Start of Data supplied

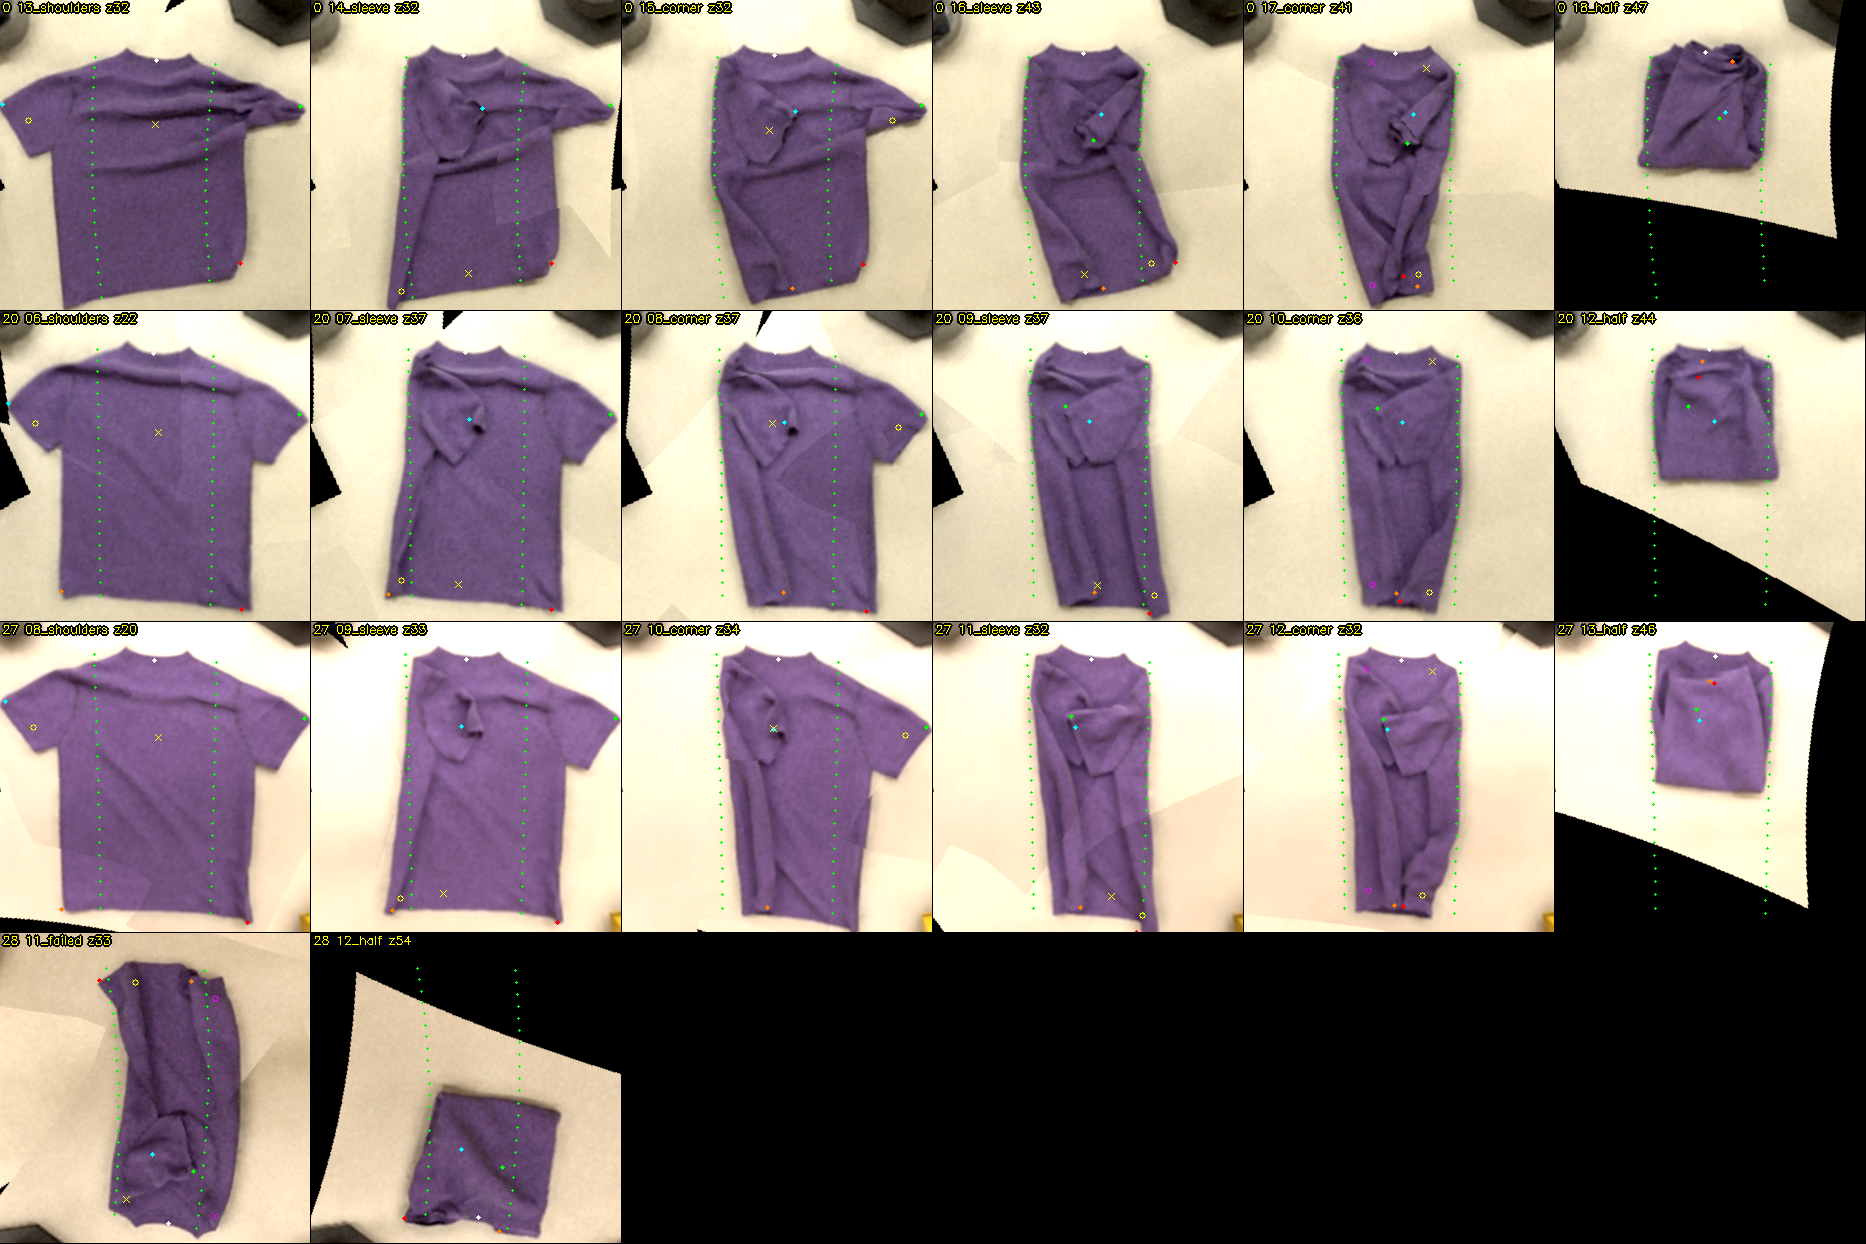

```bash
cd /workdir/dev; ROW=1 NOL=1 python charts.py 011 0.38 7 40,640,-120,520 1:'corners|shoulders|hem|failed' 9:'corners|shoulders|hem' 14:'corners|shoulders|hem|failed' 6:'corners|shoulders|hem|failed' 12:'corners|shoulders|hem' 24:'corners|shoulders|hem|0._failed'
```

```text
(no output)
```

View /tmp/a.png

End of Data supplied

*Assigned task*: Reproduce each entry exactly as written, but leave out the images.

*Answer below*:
```bash
cd /workdir/dev; ROW=1 NOL=1 python charts.py 011 0.38 7 40,640,-120,520 1:'corners|shoulders|hem|failed' 9:'corners|shoulders|hem' 14:'corners|shoulders|hem|failed' 6:'corners|shoulders|hem|failed' 12:'corners|shoulders|hem' 24:'corners|shoulders|hem|0._failed'
```

```text
(no output)
```

View /tmp/a.png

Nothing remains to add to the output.